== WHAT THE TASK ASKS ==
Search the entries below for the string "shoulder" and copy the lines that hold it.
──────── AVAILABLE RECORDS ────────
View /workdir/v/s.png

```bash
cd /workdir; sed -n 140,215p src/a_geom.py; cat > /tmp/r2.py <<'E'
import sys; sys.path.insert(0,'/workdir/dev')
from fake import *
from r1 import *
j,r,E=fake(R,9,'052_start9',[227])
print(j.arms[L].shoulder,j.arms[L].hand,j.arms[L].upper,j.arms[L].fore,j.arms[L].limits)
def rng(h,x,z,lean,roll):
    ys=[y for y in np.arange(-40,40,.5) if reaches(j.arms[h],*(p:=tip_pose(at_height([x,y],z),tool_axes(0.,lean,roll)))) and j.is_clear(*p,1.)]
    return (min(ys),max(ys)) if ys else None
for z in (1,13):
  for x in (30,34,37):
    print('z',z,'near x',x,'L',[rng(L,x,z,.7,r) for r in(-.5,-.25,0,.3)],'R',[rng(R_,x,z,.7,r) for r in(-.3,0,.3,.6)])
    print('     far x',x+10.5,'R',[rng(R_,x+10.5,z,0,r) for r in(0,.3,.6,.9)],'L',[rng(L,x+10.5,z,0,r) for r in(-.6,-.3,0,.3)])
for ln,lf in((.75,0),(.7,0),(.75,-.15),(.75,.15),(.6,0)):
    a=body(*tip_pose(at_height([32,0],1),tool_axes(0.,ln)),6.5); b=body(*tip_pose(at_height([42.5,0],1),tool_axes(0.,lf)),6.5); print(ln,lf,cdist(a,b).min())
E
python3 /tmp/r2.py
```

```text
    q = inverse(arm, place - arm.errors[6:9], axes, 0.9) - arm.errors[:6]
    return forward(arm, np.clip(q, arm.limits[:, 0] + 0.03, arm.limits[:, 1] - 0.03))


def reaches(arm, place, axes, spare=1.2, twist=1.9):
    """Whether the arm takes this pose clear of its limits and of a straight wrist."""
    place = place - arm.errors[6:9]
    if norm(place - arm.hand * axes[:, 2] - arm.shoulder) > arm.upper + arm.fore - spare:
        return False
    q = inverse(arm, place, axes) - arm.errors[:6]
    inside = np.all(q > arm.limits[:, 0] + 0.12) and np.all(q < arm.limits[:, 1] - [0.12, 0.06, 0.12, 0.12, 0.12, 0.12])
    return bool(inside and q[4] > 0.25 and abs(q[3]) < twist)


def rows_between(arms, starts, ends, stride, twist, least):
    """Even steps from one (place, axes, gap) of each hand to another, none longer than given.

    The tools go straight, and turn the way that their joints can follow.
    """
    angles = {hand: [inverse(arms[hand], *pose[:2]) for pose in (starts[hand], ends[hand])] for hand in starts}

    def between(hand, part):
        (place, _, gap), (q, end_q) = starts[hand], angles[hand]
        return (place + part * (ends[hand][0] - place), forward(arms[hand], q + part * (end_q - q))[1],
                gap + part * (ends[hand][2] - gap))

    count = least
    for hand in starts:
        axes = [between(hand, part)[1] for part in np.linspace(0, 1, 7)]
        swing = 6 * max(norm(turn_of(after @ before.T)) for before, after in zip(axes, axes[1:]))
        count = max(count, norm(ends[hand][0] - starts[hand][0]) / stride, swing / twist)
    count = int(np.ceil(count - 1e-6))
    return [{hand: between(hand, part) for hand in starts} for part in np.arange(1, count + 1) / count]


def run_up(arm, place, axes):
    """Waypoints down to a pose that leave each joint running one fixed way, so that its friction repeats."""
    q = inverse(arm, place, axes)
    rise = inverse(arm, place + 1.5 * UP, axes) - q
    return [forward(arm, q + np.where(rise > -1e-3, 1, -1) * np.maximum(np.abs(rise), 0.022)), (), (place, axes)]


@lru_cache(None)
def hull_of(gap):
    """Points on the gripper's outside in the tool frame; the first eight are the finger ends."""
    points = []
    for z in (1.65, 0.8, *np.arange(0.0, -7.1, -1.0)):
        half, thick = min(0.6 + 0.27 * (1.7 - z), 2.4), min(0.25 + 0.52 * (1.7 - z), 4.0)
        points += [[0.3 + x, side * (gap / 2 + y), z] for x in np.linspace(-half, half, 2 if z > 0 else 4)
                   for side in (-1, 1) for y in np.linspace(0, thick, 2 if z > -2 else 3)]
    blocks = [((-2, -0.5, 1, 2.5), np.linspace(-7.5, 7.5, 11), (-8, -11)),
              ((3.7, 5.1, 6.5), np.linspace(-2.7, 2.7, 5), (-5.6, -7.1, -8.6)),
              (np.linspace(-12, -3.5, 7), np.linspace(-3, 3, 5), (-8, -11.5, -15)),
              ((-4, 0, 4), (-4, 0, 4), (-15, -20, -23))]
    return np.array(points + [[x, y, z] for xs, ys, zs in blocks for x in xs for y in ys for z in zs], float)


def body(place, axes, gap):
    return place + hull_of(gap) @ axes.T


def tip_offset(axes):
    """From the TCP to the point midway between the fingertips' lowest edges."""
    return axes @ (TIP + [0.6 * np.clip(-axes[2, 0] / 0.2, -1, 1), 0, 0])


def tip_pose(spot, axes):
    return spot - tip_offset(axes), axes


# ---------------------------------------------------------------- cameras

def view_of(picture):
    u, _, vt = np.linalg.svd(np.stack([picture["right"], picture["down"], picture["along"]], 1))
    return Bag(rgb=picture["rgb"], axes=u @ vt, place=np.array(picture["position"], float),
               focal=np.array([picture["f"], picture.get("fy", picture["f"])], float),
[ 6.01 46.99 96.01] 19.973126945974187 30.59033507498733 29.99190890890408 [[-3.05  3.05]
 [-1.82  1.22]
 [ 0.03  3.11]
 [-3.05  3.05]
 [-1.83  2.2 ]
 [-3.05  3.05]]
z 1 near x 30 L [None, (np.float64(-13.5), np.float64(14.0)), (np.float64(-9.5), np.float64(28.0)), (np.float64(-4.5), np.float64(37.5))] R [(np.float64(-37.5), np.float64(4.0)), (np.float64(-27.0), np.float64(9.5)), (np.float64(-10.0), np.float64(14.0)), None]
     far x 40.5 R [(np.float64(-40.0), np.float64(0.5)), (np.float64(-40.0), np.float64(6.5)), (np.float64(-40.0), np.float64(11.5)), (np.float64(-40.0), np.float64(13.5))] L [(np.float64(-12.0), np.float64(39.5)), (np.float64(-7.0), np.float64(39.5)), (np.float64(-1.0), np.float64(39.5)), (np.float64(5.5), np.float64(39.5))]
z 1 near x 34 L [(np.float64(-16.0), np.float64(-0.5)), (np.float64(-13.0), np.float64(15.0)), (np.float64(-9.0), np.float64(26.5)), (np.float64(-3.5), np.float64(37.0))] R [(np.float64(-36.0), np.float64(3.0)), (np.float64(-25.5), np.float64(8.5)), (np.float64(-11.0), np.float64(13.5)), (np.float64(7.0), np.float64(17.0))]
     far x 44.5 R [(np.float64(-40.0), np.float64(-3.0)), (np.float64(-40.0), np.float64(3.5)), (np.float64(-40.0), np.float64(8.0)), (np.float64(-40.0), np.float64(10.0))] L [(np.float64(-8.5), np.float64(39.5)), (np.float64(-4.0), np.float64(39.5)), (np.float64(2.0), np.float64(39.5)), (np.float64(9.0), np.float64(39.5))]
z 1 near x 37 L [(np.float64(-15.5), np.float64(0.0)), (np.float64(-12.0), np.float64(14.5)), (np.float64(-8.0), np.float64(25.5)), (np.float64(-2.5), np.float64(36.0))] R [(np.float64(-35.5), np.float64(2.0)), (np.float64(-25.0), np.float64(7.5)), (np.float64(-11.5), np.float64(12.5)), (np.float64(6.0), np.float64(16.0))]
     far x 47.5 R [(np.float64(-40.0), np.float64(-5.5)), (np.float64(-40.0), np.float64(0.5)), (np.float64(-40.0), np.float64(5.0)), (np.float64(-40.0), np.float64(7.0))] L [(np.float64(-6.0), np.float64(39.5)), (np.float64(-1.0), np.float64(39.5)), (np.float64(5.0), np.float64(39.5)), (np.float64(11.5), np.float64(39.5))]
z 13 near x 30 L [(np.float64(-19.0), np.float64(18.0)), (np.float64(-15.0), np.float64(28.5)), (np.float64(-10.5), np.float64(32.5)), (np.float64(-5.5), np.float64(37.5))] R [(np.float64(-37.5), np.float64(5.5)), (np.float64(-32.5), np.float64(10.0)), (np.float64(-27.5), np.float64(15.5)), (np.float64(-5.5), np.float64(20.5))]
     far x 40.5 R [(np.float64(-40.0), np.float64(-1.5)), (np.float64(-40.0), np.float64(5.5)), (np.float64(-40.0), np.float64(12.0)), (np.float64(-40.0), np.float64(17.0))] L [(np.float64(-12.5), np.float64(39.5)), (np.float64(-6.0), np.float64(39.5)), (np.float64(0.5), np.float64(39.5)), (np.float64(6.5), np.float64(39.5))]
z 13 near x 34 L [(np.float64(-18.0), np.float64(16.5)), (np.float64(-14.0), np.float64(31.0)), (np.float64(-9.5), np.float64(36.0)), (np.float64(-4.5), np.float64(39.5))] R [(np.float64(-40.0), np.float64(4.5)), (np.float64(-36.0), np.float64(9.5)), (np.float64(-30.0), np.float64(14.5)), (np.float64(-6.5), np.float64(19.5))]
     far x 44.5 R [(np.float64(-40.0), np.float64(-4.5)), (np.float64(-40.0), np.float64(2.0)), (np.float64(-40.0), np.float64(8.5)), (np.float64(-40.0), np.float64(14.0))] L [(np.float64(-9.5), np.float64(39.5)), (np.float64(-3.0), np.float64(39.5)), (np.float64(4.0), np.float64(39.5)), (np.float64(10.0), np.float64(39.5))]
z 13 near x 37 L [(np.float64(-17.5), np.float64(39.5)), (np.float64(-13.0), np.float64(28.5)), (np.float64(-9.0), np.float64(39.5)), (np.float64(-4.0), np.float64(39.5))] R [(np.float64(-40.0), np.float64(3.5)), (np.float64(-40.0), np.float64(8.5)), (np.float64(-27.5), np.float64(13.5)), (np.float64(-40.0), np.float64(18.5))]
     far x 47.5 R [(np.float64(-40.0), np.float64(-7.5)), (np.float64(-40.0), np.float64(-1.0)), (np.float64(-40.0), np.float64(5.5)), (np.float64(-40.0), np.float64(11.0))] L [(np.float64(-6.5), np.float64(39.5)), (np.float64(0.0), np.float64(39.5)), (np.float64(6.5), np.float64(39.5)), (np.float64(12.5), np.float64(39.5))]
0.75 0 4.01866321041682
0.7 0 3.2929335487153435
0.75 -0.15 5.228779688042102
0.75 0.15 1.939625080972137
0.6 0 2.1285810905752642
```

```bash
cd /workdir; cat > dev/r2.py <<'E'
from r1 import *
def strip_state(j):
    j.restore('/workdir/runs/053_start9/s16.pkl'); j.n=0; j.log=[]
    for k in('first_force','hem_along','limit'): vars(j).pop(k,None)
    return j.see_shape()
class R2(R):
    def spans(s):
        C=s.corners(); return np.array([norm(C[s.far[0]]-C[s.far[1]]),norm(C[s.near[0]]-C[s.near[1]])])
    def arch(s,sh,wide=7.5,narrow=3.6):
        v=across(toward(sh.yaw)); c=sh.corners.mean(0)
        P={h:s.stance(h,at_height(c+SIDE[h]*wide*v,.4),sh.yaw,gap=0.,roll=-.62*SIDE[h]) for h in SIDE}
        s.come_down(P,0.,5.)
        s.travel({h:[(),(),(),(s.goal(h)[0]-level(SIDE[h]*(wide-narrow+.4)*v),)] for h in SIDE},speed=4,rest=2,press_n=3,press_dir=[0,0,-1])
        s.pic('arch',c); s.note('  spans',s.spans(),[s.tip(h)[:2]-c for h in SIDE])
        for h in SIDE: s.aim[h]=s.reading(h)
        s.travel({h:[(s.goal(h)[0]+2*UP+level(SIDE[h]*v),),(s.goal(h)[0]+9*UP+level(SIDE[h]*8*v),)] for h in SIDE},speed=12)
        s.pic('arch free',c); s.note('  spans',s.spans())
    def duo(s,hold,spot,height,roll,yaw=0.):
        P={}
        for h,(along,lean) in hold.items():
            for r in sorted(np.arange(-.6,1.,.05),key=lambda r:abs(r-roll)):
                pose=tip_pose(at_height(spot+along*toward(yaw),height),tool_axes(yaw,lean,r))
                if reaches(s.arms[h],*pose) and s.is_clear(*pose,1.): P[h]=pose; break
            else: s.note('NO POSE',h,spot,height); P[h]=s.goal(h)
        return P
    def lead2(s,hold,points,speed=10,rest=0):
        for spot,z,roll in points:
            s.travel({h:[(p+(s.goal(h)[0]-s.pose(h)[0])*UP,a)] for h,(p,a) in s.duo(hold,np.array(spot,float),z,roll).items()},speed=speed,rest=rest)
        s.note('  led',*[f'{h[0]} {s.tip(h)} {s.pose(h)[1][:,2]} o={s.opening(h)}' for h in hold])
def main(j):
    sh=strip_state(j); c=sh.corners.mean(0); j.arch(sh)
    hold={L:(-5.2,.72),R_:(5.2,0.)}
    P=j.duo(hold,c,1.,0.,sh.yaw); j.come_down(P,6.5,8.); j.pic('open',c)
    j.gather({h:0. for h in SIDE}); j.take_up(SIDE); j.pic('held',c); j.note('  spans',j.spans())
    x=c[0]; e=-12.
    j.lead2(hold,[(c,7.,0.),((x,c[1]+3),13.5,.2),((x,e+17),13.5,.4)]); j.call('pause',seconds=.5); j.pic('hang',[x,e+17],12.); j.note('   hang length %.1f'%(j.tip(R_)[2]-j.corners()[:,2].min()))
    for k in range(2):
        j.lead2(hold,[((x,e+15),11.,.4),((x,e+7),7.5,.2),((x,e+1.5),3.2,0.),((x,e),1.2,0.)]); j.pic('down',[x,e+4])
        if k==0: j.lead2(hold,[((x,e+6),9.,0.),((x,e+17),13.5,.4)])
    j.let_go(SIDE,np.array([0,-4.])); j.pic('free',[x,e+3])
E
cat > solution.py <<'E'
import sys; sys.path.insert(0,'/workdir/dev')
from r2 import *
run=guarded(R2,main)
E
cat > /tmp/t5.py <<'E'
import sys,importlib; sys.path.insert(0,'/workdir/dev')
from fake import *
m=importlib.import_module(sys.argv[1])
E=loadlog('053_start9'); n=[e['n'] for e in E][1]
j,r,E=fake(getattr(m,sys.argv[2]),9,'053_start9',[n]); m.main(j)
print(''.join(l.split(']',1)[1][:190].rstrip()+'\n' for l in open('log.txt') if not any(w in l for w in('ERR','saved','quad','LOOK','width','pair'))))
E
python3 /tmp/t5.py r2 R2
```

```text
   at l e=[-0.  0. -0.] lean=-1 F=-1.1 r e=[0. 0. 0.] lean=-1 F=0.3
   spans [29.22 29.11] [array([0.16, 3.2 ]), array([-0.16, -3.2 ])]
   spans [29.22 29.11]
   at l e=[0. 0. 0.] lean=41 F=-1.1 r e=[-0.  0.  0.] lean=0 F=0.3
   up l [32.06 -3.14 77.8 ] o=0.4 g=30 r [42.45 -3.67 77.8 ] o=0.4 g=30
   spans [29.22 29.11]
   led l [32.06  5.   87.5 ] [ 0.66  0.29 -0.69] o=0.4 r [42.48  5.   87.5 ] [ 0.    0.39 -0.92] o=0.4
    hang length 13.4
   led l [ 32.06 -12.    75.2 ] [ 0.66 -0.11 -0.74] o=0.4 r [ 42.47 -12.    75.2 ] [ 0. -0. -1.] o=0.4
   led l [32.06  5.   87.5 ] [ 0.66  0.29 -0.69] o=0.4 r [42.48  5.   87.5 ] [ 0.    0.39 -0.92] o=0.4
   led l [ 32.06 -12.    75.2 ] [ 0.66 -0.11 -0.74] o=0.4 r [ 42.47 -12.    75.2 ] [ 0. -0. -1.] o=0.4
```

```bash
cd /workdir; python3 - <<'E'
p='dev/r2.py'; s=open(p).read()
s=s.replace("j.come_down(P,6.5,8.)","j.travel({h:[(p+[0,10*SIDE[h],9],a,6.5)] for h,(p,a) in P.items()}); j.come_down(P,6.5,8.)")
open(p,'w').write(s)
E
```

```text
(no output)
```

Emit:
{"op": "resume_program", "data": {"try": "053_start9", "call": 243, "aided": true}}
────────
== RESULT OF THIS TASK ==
print(j.arms[L].shoulder,j.arms[L].hand,j.arms[L].upper,j.arms[L].fore,j.arms[L].limits)
    if norm(place - arm.hand * axes[:, 2] - arm.shoulder) > arm.upper + arm.fore - spare:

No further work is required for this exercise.